Demand for IT workers retreated a little in March despite the addition of 162,000 jobs to the U.S. workforce overall, in what the White House had said was the “most positive jobs report in three years.”
TechServe Alliance, an IT industry group that analyzes U.S. government employment data, said the number of people employed in IT stands at 3.83 million, after a decline of .05%, or 1,800 jobs, in March.
This slight decline last month follows an addition of 18,000 IT jobs in the first two months of this year.

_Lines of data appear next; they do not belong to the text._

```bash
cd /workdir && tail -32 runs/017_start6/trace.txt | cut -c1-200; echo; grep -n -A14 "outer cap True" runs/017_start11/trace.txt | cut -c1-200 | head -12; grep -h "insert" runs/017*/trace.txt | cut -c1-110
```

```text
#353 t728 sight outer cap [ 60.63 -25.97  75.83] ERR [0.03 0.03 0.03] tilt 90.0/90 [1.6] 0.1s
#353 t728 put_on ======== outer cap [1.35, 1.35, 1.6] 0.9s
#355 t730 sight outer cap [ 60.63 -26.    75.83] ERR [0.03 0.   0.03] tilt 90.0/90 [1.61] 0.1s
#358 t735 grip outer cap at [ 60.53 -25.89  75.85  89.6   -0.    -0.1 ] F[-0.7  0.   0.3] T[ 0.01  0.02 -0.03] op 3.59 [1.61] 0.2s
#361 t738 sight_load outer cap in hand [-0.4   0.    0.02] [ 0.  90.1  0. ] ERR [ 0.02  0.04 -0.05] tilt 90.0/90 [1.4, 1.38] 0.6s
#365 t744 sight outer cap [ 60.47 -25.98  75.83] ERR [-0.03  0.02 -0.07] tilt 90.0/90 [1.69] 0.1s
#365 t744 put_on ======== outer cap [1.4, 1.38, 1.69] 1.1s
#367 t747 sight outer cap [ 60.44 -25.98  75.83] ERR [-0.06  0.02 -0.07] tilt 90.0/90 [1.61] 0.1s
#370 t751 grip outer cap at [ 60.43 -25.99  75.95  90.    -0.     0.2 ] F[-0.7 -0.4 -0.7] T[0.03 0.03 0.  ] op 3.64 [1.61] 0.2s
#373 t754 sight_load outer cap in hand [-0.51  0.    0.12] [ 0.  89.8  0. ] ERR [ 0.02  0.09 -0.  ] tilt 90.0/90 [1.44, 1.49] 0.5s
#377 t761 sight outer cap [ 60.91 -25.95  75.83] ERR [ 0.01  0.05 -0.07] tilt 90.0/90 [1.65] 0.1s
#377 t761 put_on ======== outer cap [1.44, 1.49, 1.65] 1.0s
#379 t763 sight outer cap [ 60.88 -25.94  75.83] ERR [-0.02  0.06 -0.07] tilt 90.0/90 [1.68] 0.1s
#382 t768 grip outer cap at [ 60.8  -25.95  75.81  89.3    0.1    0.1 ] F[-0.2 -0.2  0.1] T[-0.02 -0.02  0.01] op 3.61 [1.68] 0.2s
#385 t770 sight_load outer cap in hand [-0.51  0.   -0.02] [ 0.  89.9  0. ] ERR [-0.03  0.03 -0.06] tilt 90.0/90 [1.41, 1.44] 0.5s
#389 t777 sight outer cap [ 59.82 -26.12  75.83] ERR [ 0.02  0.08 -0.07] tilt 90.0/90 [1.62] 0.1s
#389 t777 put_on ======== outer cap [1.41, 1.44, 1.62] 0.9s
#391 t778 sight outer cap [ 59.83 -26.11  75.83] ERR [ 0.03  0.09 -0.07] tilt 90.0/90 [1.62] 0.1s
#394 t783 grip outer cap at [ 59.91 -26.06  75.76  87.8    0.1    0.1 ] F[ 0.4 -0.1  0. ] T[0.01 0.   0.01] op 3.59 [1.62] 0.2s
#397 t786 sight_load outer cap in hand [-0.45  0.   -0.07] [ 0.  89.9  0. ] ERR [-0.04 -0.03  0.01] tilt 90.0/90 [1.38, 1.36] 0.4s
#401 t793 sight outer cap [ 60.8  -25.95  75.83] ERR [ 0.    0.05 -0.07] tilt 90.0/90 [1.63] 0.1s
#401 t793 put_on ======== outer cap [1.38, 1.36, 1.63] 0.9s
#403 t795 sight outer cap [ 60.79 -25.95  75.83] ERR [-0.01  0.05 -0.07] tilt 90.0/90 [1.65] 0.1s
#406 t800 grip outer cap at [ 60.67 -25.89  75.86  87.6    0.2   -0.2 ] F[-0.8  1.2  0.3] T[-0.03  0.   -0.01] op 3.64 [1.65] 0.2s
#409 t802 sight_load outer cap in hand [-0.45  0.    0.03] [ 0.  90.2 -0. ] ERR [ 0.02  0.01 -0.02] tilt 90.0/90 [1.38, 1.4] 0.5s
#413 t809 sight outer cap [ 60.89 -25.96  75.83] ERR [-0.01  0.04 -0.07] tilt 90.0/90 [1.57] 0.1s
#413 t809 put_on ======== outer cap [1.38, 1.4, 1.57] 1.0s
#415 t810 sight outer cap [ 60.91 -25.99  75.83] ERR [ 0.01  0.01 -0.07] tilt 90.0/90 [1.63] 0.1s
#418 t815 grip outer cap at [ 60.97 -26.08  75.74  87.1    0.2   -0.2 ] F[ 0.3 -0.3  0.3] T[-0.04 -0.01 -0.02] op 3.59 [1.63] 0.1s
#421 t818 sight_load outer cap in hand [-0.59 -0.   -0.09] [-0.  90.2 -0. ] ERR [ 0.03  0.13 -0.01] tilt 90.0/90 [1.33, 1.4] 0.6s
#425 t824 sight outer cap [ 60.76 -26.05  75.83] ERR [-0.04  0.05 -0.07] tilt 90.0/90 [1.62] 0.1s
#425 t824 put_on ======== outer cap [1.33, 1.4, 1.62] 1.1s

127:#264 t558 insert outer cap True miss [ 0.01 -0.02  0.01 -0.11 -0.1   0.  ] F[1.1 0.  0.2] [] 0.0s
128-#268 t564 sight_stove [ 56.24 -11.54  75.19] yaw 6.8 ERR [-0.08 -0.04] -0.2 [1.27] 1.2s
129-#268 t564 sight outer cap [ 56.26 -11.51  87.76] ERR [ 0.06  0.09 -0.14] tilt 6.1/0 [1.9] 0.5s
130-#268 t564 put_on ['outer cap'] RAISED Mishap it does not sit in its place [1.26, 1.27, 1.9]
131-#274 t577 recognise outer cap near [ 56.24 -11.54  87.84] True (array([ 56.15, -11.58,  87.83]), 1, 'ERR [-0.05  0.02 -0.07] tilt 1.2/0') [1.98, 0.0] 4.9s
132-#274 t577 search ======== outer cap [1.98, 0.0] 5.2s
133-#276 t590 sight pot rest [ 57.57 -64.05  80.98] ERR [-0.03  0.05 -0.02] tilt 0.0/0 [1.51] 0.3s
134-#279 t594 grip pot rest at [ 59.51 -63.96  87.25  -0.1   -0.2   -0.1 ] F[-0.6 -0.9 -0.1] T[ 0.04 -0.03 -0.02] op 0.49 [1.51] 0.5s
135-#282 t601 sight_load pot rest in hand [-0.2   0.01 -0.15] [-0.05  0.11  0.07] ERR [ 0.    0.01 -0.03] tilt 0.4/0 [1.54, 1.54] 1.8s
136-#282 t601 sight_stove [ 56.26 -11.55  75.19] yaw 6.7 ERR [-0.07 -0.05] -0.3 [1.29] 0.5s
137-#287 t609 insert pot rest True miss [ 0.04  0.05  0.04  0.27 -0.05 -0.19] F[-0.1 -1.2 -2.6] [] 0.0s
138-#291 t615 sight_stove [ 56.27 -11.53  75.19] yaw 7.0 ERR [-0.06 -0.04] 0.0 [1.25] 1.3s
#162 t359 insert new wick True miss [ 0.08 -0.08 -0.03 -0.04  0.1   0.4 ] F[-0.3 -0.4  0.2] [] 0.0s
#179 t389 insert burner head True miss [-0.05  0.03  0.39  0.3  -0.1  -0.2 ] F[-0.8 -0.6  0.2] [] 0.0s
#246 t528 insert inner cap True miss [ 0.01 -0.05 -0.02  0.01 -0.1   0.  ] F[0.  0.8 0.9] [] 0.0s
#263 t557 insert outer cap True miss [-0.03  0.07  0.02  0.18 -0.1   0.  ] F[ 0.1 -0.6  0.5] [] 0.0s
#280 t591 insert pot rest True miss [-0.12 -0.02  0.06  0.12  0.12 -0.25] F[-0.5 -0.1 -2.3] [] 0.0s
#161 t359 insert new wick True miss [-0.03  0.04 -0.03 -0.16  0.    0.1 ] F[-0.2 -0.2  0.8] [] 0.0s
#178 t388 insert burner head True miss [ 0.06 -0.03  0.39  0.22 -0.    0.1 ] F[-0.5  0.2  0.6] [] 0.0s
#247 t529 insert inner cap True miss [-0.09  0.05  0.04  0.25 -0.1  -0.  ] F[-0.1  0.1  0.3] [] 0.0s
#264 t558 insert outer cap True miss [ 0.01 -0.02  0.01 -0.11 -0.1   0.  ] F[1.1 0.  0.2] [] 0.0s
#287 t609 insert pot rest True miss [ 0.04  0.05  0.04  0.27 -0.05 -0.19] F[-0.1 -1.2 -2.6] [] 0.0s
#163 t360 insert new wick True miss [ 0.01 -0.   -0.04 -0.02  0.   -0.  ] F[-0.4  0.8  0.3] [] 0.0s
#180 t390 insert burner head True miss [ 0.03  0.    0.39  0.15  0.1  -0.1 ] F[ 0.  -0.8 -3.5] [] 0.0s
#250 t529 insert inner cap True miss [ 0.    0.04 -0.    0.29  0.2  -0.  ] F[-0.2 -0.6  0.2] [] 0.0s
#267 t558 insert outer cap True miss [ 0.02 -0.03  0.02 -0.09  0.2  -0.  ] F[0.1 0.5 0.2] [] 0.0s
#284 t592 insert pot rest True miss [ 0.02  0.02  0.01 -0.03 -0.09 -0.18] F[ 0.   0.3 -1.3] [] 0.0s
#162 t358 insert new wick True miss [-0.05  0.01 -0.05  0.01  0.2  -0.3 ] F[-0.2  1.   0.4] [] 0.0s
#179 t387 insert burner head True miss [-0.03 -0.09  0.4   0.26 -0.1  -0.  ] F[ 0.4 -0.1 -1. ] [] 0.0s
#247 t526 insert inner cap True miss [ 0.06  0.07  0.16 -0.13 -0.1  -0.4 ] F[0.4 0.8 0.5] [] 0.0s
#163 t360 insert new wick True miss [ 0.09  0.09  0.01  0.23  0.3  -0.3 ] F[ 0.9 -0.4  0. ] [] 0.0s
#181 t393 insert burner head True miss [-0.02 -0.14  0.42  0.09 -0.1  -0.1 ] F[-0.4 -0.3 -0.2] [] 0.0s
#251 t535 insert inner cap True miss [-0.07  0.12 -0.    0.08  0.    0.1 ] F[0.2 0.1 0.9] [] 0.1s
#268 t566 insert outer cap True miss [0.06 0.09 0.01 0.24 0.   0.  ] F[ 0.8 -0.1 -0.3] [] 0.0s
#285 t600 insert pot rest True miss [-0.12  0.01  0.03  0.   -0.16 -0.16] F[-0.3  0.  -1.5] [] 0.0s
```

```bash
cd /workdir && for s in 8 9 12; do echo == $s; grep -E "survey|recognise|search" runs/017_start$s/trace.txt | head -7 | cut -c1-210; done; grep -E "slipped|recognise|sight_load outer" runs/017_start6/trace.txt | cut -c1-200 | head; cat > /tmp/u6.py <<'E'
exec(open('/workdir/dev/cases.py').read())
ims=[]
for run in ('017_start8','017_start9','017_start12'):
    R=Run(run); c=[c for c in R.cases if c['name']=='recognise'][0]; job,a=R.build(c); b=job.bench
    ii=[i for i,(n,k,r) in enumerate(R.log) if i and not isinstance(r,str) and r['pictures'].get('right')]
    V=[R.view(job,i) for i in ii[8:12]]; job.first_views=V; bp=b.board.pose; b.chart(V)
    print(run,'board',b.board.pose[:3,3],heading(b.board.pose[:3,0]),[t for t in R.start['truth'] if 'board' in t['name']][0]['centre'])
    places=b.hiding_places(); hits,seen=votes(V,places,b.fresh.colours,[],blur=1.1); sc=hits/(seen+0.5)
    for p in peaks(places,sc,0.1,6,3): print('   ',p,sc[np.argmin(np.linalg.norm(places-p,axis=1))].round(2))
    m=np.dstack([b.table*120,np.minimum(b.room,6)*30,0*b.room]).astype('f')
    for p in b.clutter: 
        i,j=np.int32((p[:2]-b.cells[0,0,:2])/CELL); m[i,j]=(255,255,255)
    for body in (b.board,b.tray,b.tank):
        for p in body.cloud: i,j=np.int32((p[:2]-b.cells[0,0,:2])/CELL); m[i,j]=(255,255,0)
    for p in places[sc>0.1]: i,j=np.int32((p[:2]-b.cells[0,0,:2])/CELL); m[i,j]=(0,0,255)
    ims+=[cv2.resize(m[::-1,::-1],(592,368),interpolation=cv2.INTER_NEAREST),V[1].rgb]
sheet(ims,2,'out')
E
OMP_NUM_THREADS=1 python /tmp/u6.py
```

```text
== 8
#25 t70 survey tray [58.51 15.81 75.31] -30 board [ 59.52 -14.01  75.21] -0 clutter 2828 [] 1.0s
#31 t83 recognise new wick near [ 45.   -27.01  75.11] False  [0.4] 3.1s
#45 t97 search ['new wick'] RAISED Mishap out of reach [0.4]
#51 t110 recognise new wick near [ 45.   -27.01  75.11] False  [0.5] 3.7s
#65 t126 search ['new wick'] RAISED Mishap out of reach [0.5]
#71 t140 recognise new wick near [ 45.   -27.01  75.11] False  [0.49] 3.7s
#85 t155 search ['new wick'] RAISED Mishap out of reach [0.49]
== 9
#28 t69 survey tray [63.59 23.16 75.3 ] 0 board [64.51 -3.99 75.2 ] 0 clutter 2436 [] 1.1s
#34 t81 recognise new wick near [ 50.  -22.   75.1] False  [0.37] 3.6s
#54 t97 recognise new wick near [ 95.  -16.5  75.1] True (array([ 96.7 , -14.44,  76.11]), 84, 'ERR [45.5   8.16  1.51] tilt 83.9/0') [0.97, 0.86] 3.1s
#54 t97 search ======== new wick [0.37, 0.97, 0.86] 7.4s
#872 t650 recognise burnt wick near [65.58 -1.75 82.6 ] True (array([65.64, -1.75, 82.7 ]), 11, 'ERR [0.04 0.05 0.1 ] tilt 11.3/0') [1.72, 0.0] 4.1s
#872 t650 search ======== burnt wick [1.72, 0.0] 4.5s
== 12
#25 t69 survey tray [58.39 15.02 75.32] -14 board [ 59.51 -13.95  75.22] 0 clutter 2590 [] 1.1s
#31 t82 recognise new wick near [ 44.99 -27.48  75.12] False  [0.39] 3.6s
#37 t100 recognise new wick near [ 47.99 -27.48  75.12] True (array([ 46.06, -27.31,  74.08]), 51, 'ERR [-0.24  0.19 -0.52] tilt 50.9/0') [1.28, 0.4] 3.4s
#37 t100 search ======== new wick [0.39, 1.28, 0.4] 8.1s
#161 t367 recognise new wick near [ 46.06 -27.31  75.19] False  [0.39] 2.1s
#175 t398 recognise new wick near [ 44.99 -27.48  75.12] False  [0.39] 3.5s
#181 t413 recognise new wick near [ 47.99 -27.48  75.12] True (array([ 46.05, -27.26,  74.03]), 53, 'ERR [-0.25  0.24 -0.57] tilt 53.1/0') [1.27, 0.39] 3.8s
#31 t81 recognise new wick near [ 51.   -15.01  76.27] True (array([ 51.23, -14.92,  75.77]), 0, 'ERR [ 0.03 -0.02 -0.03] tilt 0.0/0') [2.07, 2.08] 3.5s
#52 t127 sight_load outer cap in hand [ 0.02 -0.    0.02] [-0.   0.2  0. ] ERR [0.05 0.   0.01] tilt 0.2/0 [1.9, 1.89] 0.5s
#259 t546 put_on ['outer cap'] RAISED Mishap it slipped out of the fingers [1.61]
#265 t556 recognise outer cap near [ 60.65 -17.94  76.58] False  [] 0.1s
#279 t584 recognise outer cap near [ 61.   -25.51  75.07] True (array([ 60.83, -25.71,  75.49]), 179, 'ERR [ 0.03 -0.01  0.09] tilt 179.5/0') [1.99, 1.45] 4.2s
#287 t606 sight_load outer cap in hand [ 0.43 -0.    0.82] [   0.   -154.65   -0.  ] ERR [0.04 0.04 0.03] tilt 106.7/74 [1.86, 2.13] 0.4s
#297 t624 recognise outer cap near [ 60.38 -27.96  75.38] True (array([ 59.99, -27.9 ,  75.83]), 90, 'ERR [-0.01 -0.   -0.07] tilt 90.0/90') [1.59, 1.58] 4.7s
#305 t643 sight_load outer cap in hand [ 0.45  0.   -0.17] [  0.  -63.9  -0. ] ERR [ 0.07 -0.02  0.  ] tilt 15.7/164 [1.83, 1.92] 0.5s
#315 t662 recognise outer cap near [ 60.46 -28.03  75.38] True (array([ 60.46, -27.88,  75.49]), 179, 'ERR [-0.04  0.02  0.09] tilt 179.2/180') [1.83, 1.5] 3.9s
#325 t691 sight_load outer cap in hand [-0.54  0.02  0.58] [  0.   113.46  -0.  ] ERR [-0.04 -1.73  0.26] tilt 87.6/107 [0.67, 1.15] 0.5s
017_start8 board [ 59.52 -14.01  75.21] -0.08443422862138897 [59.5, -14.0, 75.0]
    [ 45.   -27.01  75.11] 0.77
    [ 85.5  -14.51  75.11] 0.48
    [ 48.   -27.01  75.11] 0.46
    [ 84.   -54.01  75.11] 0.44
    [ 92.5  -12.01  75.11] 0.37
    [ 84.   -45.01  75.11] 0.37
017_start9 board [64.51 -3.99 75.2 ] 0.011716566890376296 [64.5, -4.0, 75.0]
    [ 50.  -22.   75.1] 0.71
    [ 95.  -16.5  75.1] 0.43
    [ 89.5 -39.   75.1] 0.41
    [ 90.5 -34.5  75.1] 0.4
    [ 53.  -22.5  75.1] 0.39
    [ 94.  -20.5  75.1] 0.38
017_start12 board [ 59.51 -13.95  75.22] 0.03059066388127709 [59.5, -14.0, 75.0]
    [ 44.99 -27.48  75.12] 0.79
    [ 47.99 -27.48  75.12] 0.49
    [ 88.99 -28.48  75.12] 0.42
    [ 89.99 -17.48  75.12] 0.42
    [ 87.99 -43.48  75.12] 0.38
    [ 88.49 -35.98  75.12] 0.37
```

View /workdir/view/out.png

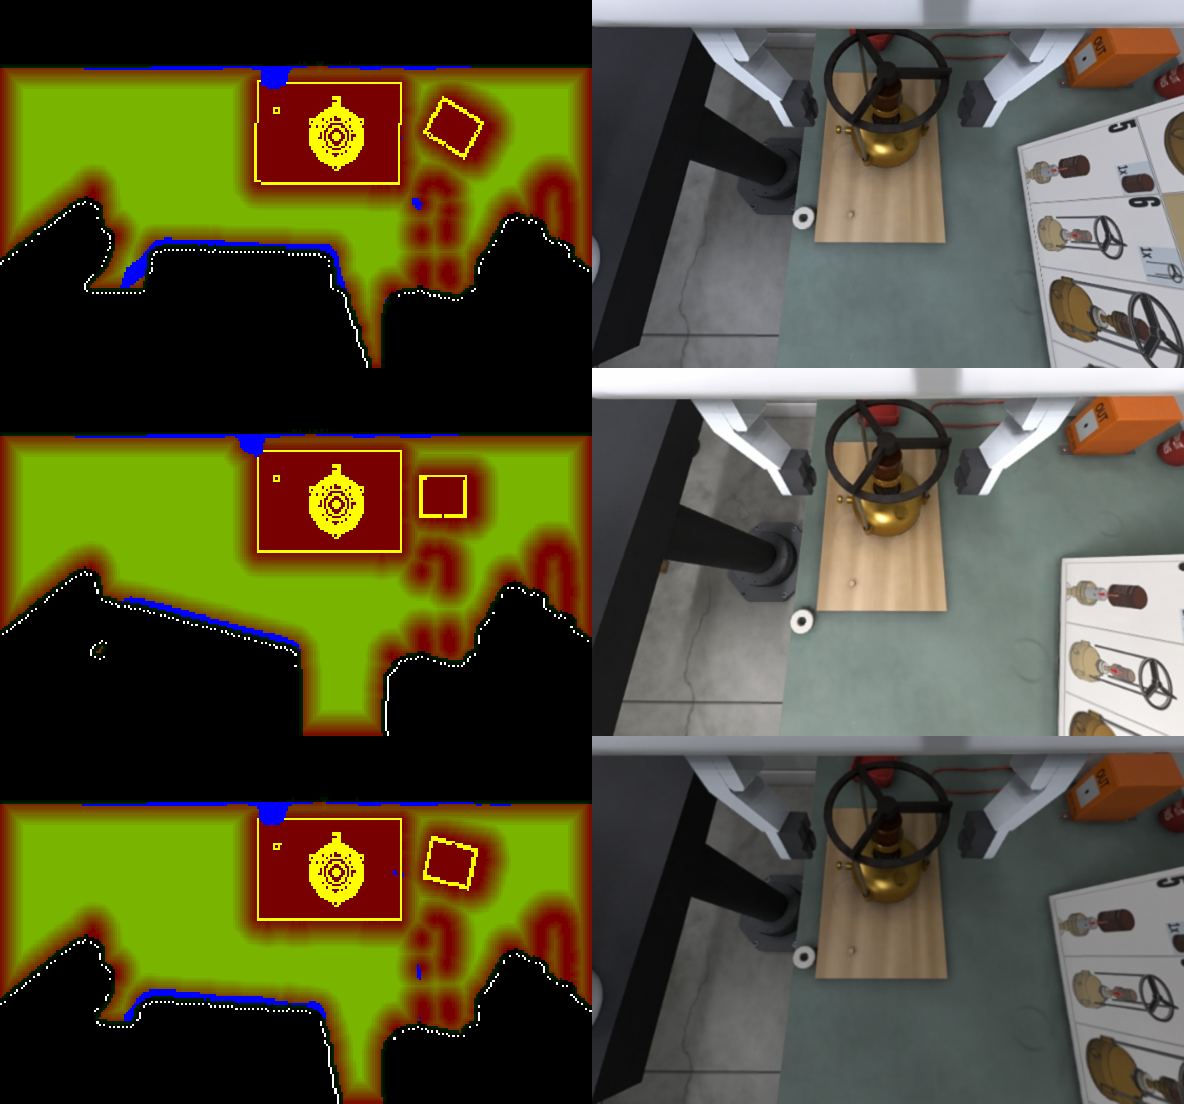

Mark Roberts, CEO of TechServe, said month-to-month hiring variances are to be expected. “I believe we will continue to see a general upward trend in the coming months,” he said, despite crediting some of the overall gain in employment by an U.S. Census hiring and temporary hiring.
The IT job market still has a long way to go before it reaches its employment peak in 2008 of about 4 million.
Another indicator of IT employment demand may be in the initial demand the H-1B visa, which is sluggish compared with earlier years.
Critics of the H-1B visa see it primarily as a tool to outsource IT jobs overseas and to displace U.S. workers with younger and lower paid visa workers. Proponents argue that H-1B visas are their main tool for hiring students out of U.S. universities.
The Indian offshoring firms see the visa as a trade issue. But regardless of the reasons behind any visa petition, initial demand for H-1Bs has typically followed the economy.
The U.S. began accepting H-1B visas for the 2011 fiscal year on April 1. As of April 8, the U.S. Citizenship and Immigration Service had received 19,100 visa petitions for 85,000 available visas. This includes 13,500 petitions for the general H-1B cap, and 5,600 visa petitions for advanced degree graduates of U.S. universities.
This initial demand for the 2011 fiscal year visa is well below last year, when the U.S. had received 52,000 H-1B petitions in the first week, including for those visas set aside for advance degree graduates.
Other factors outside of the economy may be at work in shaping H-1B visa demand. The U.S. has been toughening is visa enforcement after a Immigration agency study found evidence of fraud and other violations in about 20% of the visa petitions sampled.
Companies are now being asked to produce far more evidence in support of a petition. Although H-1B petition applications are not flying off the shelves, the H-1B cap is still likely to be reached, it will just take longer.
The H-1B cap for the 2010 fiscal year was reached last December.
Based on the last year s demand for the visa, Eleanor Pelta, first vice president of the American Immigration Lawyers Association, said that employers this year are feeling a little more comfortable in not rushing their visa petition and are giving themselves more time.
Employers are also taking advantage of the Optional Practical Training extension approved in the final year of the Bush administration, which allows students to work on a student visa from one year to 29 months, she said.
Another reason for the slower demand, said Pelta, may be due to a memo issued by the Immigration Service early this year that requires H-1B visa employers to control the work of an employee at a customer site. Employers may be worried about getting a visa worker who is unable to continue working at a customer site because of the rule.